LONDON (AP) — Hopes that United States politicians will be able to reach a deal on raising the government’s debt ceiling, avoiding the risk of a disastrous default, supported global markets on Monday, with Wall Street closed for a holiday.
Congress must agree by the end of February to increase the limit on how much the nation can borrow so the government can service its debt. If it doesn’t, the country could default, which would deal a heavy blow to global financial markets and undermine confidence in the world’s largest economy.
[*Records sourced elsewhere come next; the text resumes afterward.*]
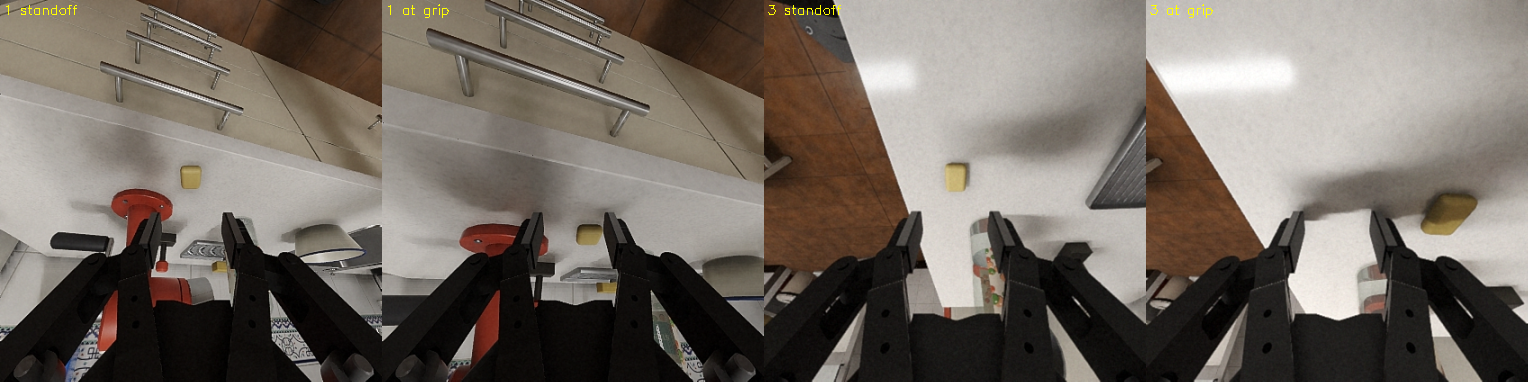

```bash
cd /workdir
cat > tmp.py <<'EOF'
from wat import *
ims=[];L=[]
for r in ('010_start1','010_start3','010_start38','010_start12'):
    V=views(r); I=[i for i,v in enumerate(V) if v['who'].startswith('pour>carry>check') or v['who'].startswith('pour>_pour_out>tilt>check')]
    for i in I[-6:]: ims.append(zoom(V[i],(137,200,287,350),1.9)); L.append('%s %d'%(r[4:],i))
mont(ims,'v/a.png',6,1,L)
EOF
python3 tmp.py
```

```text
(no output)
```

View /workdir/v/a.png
Republicans appear ready to raise the debt ceiling temporarily and have also backed away from their insistence on deep spending concessions in exchange for a deal. The signs of compromise last week encouraged investors to buy into stock indexes, many of which are near multiyear highs.
“Although this again could be seen as another round of political battle, any progress to avoid immediate dangers will likely be seen as positive by the market,” Gary Yau, analyst at Crédit Agricole, said in a report to investors.
The FTSE 100 in Britain closed Monday up 0.43 percent, at 6,180.98, the DAX in Germany advanced 0.36 percent, to 7,729.80. The CAC-40 in France ended the day up 0.2 percent, at 3,749.79.
United States stock and bond markets were closed on Monday for Martin Luther King’s Birthday.
Dickie Wong, executive director of research at Kingston Securities in Hong Kong, said he was optimistic that an agreement on the debt ceiling would be reached because of the high price tag attached to failing to do so.
“Both parties will find some kind of solution because they all know that the debt ceiling will have to be increased,” Mr. Wong said. “At the very last minute, they will sort it out.”
Earlier in Asia, markets were more cautious, with Japanese shares hit hard by a rise in the yen. The Nikkei 225 fell 1.5 percent, to close at 10,747.74.
The Bank of Japan began a two-day policy meeting and has been under pressure from a new government to take more aggressive steps to fight the long deflationary slump there. Some analysts expect the bank to expand its asset-purchasing program and set an inflation target.
In commodity markets, the benchmark oil contract for February delivery was down 50 cents to $95.06 a barrel in electronic trading on the New York Mercantile Exchange. The contract rose 7 cents to finish at $95.56 a barrel on the Nymex on Friday.